First consider the following program, Ex5.java, which generates expense reports. It makes use of classes Expense and ReportGenerator, whose interfaces are shown below (here is the full source code).
public class Ex5 {
public static void main(String[] args) {
Expense[] e = {
new Expense("lodging"),
new Expense("meals"),
new Expense("incidentals")
};
ReportGenerator.create(e);
}
}
public class Expense {
public Expense(String descrip);
public String getDescrip();
public double getAmount();
public void setAmount(double a);
// Get amount from user and set
// amount appropriately.
public void ask(Scanner sc);
}
public class ReportGenerator {
// Query users for amounts of the
// expense categories listed in
// array e, and output expense report.
public static void create(Expense[] e);
}
Here's an example run of this program, so you can see how it works.
~/$ java Ex5 Enter dollar amount for lodging (0 for none): 357.89 Enter dollar amount for meals (0 for none): 170.08 Enter dollar amount for incidentals (0 for none): 58.23 $0357.89 lodging $0170.08 meals $0058.23 incidentals --------- $0586.20 total
Now imagine that we want to include mileage expenses, but we want the user to simply enter the mileage and the program to calculate the mileage expense based on a hard-coded rate. What we need is for expense to just work a little differently for mileage. It needs to ask for an amount of miles, and set the expense amount to the miles times the rate. How can we make some instances of Expense behave in this new and different way? Inheritance! We will create a MileageExpense class and override ask() to take on this different behavior. The magic of polymorphism is that when the ReportGenerator calls the ask() method for an instance of MileageExpense, we'll get the new version of ask().
public class Ex6 {
public static void main(String[] args) {
Expense[] e = {
new Expense("lodging"),
new Expense("meals"),
new Expense("incidentals"),
new MileageExpense("mileage","miles", 0.31)
};
ReportGenerator.create(e);
}
}
import java.util.*;
public class MileageExpense extends Expense {
double rate;
String kind;
public MileageExpense(String descrip,
String kind,
double rate) {
super(descrip + " (at " + rate + " dollars per " + kind + ")");
this.rate = rate;
this.kind = kind;
}
public void ask(Scanner sc) {
System.out.print("Enter amount of " + kind + ": ");
setAmount(sc.nextDouble() * rate);
}
}
~/$ java Ex6 Enter dollar amount for lodging (0 for none): 357.89 Enter dollar amount for meals (0 for none): 170.08 Enter dollar amount for incidentals (0 for none): 58.23 Enter amount of miles: 302 $0357.89 lodging $0170.08 meals $0058.23 incidentals $0093.62 mileage (at 0.31 dollars per miles) --------- $0679.82 totalWhat you need to pay special attention to is how polymorphism made this work. The ReportGenerator class and its create() method were written and compiled before anyone thought about writing MileageExpense, and yet we can feed it an array that contains MileageExpense, and the system works perfectly. That's magic! Now, what does this have to do with our quest for perfect separation of interface and implementation?
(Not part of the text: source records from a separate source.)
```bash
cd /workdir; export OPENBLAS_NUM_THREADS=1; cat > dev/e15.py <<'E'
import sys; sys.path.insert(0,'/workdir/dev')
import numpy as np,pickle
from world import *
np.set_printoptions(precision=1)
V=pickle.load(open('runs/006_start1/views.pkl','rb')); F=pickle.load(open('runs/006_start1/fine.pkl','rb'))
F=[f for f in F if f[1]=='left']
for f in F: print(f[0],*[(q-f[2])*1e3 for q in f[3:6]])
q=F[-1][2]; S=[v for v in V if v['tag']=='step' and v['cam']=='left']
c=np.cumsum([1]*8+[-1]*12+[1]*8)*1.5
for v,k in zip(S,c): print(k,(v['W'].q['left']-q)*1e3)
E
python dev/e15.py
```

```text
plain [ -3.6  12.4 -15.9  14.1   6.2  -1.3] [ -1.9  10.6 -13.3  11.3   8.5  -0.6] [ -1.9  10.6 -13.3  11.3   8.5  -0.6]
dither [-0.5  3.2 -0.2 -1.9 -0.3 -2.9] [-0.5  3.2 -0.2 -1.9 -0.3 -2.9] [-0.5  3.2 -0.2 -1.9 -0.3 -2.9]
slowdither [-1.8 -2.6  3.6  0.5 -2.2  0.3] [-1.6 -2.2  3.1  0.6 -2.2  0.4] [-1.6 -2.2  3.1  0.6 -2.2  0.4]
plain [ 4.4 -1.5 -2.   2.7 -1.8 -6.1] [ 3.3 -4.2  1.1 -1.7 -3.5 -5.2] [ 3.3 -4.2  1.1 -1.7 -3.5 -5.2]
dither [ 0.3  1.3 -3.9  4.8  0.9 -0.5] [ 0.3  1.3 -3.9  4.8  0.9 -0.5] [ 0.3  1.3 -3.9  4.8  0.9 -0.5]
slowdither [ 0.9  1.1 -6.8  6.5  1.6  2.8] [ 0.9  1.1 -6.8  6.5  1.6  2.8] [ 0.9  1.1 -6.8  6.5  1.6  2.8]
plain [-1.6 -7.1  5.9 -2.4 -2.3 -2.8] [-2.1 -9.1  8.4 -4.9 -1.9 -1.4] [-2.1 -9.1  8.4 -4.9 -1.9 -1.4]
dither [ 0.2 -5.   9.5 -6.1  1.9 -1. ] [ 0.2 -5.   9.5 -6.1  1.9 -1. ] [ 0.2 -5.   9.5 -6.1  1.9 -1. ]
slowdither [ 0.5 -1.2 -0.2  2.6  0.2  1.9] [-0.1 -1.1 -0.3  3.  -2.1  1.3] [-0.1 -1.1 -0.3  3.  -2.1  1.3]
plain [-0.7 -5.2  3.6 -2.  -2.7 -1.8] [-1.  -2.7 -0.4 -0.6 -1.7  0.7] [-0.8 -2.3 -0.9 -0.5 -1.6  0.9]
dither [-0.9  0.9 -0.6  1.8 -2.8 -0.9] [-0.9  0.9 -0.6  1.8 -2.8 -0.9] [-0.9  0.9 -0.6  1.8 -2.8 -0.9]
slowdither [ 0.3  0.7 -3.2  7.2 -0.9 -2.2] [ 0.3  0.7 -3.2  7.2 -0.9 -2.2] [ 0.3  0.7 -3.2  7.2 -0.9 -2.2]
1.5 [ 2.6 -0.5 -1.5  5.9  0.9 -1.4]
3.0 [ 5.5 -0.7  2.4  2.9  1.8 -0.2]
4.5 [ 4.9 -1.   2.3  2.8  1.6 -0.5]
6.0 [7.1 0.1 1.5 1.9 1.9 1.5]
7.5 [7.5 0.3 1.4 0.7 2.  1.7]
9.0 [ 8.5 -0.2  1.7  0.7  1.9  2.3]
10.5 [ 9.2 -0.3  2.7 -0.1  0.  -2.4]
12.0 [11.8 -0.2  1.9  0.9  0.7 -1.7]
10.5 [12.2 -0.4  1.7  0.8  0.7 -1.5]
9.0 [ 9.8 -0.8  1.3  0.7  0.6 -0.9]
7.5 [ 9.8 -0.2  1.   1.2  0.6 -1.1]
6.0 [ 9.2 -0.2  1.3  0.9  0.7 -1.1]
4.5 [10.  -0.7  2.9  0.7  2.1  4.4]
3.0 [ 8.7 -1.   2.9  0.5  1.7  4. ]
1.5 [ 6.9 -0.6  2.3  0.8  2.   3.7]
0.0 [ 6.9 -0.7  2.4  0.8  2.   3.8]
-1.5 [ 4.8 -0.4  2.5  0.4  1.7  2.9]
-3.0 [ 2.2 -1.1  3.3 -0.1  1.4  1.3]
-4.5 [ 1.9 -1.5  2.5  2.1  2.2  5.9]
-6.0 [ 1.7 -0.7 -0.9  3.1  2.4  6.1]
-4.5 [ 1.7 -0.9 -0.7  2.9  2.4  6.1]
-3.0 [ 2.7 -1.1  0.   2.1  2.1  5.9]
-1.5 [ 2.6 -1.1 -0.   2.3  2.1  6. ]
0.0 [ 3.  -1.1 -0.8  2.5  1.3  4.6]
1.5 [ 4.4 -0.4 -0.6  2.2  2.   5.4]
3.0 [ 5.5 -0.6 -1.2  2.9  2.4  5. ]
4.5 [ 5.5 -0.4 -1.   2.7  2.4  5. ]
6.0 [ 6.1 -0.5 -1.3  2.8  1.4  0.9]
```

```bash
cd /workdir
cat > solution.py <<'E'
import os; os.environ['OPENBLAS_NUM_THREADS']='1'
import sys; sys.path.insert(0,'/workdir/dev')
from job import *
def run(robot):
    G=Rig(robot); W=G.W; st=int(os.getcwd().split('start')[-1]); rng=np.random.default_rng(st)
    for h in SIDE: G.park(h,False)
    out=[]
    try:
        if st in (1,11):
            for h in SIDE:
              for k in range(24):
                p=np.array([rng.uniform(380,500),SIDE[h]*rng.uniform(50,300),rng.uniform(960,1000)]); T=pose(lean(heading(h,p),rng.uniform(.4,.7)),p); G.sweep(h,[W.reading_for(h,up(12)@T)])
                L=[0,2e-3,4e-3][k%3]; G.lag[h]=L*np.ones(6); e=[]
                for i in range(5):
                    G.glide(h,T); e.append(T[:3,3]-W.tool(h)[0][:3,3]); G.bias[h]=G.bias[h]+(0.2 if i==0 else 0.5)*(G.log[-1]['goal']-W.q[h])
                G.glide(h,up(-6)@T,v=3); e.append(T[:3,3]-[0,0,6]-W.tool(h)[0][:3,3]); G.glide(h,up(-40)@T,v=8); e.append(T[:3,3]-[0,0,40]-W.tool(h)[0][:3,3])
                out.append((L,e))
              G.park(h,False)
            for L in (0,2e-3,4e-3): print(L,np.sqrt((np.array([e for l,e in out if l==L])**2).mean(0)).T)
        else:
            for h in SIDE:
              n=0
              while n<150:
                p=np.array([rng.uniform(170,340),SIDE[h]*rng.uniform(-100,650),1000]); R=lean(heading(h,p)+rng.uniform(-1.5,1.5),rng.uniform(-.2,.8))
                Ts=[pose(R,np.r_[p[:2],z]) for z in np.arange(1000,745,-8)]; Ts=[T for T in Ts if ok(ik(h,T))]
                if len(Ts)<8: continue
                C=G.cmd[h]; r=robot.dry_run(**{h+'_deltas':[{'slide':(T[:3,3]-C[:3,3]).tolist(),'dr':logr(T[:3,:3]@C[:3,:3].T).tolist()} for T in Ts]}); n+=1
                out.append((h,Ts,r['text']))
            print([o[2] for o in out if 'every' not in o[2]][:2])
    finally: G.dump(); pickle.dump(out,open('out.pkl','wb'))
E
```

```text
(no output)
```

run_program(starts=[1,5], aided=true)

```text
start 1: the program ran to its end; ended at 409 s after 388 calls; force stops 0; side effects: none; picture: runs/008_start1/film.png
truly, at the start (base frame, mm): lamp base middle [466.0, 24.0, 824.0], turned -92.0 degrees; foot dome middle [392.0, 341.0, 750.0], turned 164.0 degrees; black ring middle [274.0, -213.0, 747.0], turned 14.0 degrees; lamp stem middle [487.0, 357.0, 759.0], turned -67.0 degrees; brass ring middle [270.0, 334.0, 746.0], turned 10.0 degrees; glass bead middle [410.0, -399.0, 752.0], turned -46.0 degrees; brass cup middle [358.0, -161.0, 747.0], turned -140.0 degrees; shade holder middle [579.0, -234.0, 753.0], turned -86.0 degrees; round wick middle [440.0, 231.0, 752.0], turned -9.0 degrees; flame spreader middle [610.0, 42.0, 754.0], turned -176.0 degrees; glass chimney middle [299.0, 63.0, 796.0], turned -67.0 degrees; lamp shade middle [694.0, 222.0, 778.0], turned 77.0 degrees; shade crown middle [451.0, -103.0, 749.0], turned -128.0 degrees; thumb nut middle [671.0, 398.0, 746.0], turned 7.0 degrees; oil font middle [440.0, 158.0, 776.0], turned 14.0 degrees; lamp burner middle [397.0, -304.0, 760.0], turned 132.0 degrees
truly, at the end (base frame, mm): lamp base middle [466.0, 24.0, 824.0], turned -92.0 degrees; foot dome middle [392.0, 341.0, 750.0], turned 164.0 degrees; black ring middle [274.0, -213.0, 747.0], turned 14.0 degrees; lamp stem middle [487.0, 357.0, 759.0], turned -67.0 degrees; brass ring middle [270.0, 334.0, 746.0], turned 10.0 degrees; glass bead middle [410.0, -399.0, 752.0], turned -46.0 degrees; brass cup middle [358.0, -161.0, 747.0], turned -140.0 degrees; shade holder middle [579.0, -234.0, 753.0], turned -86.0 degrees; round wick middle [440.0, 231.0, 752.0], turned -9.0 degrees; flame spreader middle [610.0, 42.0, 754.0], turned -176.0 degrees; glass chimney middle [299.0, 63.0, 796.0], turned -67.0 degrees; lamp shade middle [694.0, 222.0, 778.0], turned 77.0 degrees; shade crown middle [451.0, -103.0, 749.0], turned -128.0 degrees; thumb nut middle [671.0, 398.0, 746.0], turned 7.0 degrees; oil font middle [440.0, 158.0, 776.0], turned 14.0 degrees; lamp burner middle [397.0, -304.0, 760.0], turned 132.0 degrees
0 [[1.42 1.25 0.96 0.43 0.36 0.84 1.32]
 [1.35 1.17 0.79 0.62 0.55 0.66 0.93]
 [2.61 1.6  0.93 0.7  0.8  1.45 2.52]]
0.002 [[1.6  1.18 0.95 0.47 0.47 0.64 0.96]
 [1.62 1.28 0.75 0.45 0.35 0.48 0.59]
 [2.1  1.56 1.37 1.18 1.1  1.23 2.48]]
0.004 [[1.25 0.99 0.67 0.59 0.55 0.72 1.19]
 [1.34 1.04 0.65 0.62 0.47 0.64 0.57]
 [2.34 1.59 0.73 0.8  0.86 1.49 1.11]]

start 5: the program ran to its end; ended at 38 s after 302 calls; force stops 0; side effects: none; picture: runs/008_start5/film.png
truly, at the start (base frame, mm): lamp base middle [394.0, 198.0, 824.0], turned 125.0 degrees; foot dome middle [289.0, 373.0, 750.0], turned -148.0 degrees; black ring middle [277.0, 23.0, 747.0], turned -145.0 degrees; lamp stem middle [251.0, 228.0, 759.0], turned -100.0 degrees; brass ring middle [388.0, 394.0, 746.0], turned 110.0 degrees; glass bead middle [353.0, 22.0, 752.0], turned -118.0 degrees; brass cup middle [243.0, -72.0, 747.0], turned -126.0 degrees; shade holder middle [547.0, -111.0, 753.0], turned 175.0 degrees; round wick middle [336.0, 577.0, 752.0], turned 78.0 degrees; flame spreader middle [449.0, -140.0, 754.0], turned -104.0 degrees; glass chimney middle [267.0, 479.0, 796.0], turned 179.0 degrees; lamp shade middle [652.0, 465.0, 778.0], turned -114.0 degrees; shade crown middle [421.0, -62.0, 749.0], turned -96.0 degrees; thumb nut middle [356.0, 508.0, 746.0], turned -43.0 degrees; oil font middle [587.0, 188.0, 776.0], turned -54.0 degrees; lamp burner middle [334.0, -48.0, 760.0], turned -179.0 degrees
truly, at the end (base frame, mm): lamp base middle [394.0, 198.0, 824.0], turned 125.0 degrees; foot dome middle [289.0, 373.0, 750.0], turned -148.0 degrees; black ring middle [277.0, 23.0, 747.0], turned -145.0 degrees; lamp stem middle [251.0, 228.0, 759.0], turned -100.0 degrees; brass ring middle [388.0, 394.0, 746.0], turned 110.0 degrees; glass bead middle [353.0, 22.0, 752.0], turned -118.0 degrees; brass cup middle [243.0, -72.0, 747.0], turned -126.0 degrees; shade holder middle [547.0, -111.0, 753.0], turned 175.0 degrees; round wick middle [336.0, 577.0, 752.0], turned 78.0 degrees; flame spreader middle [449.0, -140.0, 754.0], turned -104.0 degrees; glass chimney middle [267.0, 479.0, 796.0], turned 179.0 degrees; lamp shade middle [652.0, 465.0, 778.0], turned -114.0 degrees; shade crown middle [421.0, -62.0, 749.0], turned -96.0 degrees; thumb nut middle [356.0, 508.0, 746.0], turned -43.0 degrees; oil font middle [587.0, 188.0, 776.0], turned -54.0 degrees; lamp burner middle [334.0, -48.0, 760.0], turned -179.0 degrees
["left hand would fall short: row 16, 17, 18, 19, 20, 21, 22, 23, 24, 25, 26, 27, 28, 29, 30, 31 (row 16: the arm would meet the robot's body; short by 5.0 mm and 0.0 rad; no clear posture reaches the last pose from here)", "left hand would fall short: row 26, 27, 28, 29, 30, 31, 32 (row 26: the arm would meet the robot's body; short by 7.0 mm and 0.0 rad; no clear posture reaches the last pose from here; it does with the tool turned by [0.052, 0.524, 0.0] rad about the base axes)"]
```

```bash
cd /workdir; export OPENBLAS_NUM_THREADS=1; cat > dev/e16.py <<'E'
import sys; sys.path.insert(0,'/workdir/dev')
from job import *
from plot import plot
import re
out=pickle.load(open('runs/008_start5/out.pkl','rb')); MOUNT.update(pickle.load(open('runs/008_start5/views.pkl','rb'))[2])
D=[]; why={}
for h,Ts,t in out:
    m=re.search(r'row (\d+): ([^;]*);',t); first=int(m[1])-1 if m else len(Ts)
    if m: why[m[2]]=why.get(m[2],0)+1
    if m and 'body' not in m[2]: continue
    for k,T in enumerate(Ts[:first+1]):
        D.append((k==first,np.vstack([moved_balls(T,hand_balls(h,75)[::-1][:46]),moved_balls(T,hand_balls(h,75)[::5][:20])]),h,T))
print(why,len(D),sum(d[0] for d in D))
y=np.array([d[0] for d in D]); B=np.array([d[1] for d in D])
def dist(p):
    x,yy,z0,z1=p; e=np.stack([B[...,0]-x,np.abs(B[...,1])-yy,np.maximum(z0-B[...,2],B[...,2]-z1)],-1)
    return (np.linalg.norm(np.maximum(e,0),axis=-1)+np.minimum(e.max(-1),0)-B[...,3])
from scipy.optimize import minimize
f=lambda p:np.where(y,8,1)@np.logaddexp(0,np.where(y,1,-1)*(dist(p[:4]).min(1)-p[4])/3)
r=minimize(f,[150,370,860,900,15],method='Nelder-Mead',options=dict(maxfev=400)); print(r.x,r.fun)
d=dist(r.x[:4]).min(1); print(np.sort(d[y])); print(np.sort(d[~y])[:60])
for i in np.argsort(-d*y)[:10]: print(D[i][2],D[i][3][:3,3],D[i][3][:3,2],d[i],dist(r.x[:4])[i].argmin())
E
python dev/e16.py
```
Well, the last thing we identified as being a limitation of procedural programming was its requirement that every interface (function prototype) have only one implementation. If you look at the "interface" for the Expense class, you'll see that Expense class and the MileageExpense class both provide implementations for that interface. Specifically, MileageExpense implements
void ask(Scanner sc)
differently than Expense. So, polymorphism gives us the last thing we wanted: multiple implementation of the same interface!